Only this time, there will be a programming vacuum. Because most TV producers had come to rely on the state networks for co-finance — and the occasional inflated licence fee in a business beset with corruption — that stream has run dry. Chat shows, however, are sure to be a major draw, assuming audiences are not suffering from Jasmine Revolution fatigue. Karkouti, who is also one of the region’s leading media journalists, is hopeful an entirely new entertainment industry will emerge from the ashes of the old. “There will be huge chances for new companies and youth. Quite simply, Egyptians and Tunisians did the impossible. So people there now have unbelievable power and energy to do what they want.”

‘Egyptians and Tunisians did the impossible. The people now have unbelievable energy to do what they want’

Alaa Karkouti, MAD Solutions

The question is whether the investment will also be there to underwrite this new chapter once the banks re-open, local stock exchanges recover and foreign investors regain their confidence. The loss of those autocrats has also meant a loss of stability — conditions which tend to spook business. Nouriel Roubini, the New York economist nicknamed Dr Doom after predicting both the global housing and financial collapse, anticipates similarly poor prospects for economies in the Arab world, at least in the short term.

“We shouldn’t kid ourselves that it will be easy,” he told Dubai’s Middle East Investment Summit in March. “In this environment, it’s very hard to make long-term investments unless you know the region well.”

Roubini compares the rebuilding period to the “decade” it took Eastern Europe to recover after the fall of the Berlin Wall in 1989. From cinema’s perspective that was a decade in which film-making in that European region suffered massive cuts and struggled to find its international voice after being defined so long as one of socio-political subversion. It was only towards the end of the period that big-budget films emerged out of Poland and Russia, that privatised studios started attracting epic shoots and that films such as Kolya, Underground and Before The Rain gained international traction. These days, of course, Romanian film-makers are winning top festival prizes and films such as The Lives Of Others can talk of life under dictatorships with bracingly fresh eyes.

Revolutionary road

Already a slew of Jasmine-scented projects is emerging from the aftermath of revolt. The first to hit screens is likely to be Sarkhet Namla (literally, ‘An Ant Screaming’), which cleverly worked in 10 minutes of clips from the real revolution into a storyline about economically marginalised Egyptians shot last December.

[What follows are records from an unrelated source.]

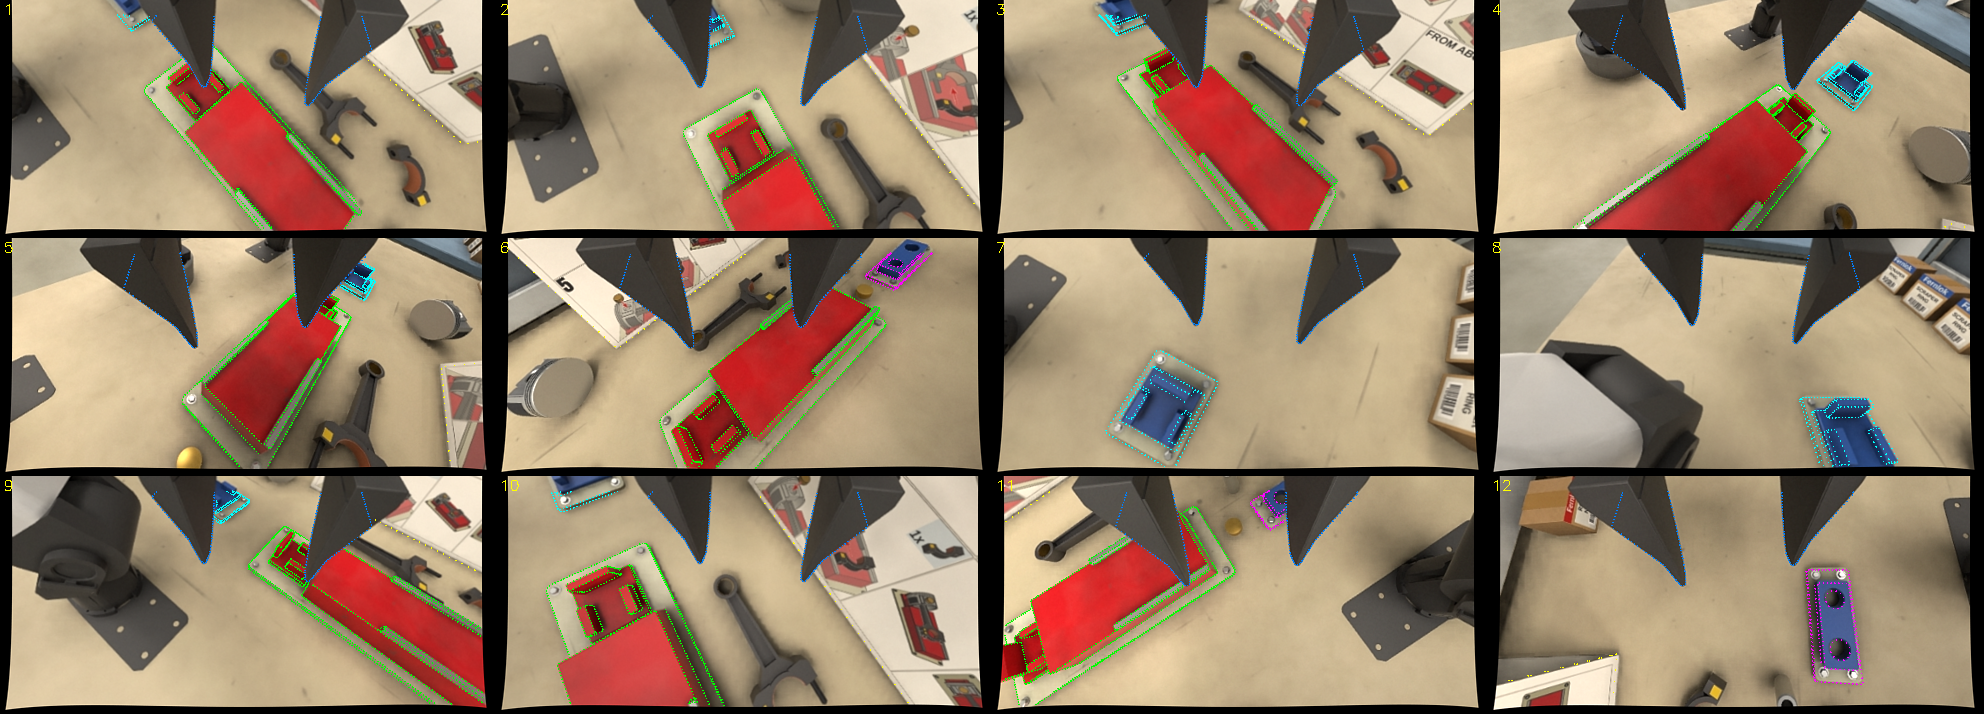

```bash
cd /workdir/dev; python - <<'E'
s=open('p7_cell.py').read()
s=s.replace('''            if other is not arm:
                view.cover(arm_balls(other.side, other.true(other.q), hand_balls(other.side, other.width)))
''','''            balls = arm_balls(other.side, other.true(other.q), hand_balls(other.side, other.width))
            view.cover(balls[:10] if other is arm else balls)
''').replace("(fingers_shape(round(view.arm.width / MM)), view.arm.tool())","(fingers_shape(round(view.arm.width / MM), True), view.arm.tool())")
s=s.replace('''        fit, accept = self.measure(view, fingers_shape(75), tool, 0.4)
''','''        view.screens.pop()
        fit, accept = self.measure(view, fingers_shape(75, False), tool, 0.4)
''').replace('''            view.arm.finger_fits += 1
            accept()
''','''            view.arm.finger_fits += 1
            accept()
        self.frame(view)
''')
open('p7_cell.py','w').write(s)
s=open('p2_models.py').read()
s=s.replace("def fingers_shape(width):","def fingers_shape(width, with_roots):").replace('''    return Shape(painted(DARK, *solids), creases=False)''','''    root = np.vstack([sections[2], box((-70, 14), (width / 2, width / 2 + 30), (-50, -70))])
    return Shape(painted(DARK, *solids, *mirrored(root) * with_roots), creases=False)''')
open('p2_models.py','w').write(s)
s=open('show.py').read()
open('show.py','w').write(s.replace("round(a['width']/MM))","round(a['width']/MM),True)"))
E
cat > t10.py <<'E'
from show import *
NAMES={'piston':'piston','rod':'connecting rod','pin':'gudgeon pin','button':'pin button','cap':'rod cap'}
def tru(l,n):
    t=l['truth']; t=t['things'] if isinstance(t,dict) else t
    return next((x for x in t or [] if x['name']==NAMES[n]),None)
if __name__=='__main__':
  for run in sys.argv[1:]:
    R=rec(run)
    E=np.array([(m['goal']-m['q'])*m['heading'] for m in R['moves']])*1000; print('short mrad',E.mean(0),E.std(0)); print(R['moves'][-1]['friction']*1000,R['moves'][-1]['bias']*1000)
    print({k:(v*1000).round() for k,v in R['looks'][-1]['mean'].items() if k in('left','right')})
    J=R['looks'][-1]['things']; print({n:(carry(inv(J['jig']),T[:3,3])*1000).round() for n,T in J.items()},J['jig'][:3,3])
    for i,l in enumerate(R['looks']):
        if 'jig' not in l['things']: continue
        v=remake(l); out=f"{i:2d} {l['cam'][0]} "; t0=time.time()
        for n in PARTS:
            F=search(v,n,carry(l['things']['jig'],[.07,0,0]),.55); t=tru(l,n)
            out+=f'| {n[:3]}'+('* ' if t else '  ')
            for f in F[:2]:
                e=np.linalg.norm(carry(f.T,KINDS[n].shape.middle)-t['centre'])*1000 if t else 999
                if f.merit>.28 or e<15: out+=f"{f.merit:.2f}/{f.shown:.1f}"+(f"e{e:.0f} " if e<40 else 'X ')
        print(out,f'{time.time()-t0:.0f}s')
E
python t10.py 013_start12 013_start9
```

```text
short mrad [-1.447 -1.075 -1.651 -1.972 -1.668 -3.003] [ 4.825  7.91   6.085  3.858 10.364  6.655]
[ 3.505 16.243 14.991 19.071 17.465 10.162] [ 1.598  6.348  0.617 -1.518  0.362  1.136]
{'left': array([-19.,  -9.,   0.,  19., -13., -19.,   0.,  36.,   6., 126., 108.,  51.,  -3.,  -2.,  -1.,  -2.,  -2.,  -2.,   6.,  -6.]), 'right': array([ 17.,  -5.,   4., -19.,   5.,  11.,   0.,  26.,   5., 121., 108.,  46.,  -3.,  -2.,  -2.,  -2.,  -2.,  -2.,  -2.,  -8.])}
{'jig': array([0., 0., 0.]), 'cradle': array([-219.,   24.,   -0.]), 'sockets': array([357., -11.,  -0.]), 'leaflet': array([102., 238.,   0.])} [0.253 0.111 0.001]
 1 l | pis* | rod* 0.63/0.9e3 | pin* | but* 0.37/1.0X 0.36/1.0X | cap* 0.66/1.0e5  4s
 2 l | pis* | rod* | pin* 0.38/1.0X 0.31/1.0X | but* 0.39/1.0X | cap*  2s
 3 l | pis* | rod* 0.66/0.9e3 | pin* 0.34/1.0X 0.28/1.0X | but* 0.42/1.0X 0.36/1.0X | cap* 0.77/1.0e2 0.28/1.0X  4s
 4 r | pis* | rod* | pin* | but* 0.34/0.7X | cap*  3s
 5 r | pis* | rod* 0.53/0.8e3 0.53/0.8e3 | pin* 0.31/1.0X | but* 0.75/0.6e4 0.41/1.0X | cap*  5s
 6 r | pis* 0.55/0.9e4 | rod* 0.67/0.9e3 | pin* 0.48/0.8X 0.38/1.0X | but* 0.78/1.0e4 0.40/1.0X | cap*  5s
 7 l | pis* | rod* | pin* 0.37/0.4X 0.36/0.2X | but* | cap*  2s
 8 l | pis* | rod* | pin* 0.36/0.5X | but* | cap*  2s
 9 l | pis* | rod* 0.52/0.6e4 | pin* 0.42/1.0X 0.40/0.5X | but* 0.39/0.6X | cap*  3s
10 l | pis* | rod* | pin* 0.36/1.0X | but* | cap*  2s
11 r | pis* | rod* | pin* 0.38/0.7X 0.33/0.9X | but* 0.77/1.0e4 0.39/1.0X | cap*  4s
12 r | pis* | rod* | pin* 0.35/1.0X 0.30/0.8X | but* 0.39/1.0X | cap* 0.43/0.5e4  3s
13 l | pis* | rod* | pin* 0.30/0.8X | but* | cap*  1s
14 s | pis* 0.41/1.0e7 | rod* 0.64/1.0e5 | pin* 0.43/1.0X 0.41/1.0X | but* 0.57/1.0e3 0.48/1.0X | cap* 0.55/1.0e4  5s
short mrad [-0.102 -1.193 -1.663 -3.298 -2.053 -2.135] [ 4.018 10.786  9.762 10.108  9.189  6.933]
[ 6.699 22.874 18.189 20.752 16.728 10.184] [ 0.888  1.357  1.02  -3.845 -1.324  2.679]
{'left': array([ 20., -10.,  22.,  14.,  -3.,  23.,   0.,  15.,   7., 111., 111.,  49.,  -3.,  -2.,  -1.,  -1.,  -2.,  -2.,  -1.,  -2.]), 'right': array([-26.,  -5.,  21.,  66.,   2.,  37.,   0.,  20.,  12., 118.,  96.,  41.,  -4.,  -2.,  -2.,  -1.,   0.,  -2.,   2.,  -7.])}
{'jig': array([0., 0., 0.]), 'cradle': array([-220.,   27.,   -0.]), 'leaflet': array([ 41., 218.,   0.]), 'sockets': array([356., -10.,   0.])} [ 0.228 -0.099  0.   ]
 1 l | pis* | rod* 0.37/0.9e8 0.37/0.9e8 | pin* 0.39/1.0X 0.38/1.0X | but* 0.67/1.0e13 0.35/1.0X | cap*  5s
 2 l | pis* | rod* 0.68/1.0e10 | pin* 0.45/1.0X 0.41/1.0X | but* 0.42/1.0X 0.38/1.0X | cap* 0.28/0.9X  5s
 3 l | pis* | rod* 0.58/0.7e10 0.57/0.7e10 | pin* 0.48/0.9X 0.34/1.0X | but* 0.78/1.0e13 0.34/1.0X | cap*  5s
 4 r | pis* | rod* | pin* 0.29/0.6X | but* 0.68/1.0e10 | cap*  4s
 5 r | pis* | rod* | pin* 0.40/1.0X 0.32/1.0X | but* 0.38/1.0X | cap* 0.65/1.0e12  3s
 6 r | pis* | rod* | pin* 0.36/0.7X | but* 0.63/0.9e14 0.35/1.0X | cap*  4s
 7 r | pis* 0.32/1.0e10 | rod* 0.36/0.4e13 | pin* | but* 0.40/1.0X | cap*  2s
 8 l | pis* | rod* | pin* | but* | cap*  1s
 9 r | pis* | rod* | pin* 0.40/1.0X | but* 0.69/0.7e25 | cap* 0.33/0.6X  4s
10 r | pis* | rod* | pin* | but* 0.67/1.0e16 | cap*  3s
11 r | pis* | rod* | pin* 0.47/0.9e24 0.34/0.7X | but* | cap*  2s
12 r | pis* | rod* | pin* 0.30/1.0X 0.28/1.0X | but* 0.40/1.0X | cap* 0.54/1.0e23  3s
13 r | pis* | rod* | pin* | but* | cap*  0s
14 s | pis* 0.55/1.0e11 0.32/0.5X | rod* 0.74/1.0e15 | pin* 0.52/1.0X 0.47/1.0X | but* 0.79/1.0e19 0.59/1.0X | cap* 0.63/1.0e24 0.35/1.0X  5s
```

Marwan Hamed, the director of The Yacoubian Building, is also producing an anthology of 10 shorts each by different film-makers. And, perhaps understandably given his own desert ordeal, Shargawi has been working on a revolution documentary of his own.

The real test is whether Egyptian cinema, which had already suffered a drop from 85 movies a year in the 1980s to 16 by the end of the 1990s, can reclaim its proud heritage beyond the coming wave of opportunistic films. There is no clear picture right now, only a tantalising mezze of rumours, hope, excitement and tension. As MAD Solutions’ partner Maher Diab observes of the current mood: “It’s like having a cold and hot shower at the same time, all day.”